En su momento la odiaba, y a Miguel. Más a Miguel. La mera mención de su nombre me hacía sentir malestar físico. Pensé muchas veces en conseguir otra pareja, para demostrarles que yo también tenía mi botón que hacía que olvidara todo de la noche a la mañana, pero era demasiado tímido e inseguro como para llevarlo a cabo. Me preguntaba si realmente Alison me había querido de verdad. Muchas noches mi subconsciente recreaba escenarios donde Alison aún era mi novia, que se desvanecían al despertar y me amargaban las mañanas.

Con el paso de los meses, y posteriormente de los años, aquella sensación venenosa dejó de afectarme tanto. En la actualidad no los odiaba, pero no los quería volver a ver.

—Ay...— susurró Scarlett, sacándome de mis recuerdos. —Espero que ya no creas eso. Nunca vas a ser muy poco para alguien.— me sonrió y me contagió la sonrisa.

Mantuve la sonrisa, sin añadir más. Quise preguntarle si había tenido relaciones anteriores, pero me cambió el tema antes de que pudiera hacerlo. Seguimos conversando, entre anécdotas y algunas risas, y la melancolía se fue disolviendo con ellas.
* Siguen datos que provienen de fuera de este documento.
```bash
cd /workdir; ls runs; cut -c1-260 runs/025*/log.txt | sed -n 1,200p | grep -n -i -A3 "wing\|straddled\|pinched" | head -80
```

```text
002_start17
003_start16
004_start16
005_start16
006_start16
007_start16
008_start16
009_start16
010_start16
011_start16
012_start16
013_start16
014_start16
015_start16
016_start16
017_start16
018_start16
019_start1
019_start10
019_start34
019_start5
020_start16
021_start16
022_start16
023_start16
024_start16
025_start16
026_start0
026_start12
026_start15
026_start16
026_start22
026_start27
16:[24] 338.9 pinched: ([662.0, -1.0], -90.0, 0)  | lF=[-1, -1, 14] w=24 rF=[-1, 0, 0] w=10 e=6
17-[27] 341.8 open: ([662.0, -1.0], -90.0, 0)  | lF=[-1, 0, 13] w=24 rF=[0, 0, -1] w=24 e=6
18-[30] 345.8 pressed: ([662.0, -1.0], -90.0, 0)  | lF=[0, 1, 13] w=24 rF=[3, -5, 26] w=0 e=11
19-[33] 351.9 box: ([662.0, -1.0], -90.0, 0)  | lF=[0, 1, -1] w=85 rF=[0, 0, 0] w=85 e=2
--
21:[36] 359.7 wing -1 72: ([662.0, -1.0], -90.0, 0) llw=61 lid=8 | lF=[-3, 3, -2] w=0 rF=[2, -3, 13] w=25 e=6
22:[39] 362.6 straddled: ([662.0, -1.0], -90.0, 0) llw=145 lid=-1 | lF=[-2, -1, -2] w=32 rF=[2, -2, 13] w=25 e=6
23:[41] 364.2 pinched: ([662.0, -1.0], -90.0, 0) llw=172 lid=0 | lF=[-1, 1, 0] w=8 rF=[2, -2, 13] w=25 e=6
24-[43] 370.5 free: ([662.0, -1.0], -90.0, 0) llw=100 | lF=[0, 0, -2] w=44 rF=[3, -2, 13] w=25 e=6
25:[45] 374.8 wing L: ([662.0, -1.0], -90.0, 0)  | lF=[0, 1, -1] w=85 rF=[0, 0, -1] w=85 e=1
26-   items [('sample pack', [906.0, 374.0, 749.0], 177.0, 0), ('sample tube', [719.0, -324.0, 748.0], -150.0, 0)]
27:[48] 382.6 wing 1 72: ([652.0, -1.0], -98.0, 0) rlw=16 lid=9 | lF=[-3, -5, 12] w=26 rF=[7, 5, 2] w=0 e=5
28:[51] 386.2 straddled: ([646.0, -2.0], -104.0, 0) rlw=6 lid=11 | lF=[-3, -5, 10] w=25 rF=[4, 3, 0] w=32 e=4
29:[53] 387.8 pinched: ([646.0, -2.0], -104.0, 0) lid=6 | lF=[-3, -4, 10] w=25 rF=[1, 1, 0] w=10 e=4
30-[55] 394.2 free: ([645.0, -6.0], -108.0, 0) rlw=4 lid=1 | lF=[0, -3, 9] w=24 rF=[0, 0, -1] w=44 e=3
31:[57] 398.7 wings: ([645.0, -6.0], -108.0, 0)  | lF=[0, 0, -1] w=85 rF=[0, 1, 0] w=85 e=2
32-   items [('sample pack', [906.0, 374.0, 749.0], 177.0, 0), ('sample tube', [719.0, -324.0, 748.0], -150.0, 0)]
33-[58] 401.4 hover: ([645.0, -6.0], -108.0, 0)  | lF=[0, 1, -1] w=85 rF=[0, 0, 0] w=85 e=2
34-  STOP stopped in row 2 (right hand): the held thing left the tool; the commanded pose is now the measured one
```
Fue de los momentos más felices que viví con Scarlett. El cóctel de emociones en mi cerebro era tan agradable que causaba que repitiera en mi mente aquellas escenas de camino a casa, como una canción a la que me hubiera vuelto adicto.

Pero aquello se esfumó cuando llegué a casa. La puerta principal se abrió repentinamente y mi madre salió de ella, con el aspecto de que llegaba muy tarde a algún lugar. Apenas notó mi presencia cuando subió al auto y desapareció volando por una esquina.

Mi padre estaba en el umbral, contemplando el lugar por donde se había ido.

—¿Está todo bien?— pregunté un poco preocupado.

—Sí, sí, no te preocupes por ella. La llamaron del trabajo por algo muy importante.— respondió vago. —Tony, tengo que ir a ver a un cliente que se está hospedando en el hotel del centro, no me tardo mucho. De todos modos, la cena está caliente, disculpa si no podemos cenar contigo hoy.

Le dije que no pasaba nada, a lo que él tomó su suéter y me abrazó antes de salir hacia la avenida para tomar un taxi. Me extrañó que no notaran lo tarde que había llegado.

Ante el silencio en el que había quedado la casa, normalmente tomaría mis audífonos y metería la nariz en un libro o en mis tareas hasta que tuviera sueño. Pero aquella vez tenía planeado algo distinto.

Con todo lo que había pasado no había podido ni pensar en ello, pero la soledad en la que me había quedado me pareció una oportunidad perfecta para indagar en el caso de mi madre. Me dirigí a su habitación, cuya puerta estaba cerrada. Antes de siquiera tocar el picaporte, calculé algunos tiempos. Mi padre tardaría aproximadamente una hora y media en volver, considerando la distancia al centro de la ciudad. De mi madre no tenía idea, pero era muy posible que se tardara incluso más. Temeroso, entré y lo primero que captó mi atención fue la luz amarillenta de la lámpara que iluminaba el desorden del escritorio debajo de la ventana que daba hacia la calle. En el medio, estaba el ordenador portátil, abierto, con el protector de pantalla activado y papeles regados a su alrededor, en los que había fotos, estadísticas y algunas hojas con texto en ellas.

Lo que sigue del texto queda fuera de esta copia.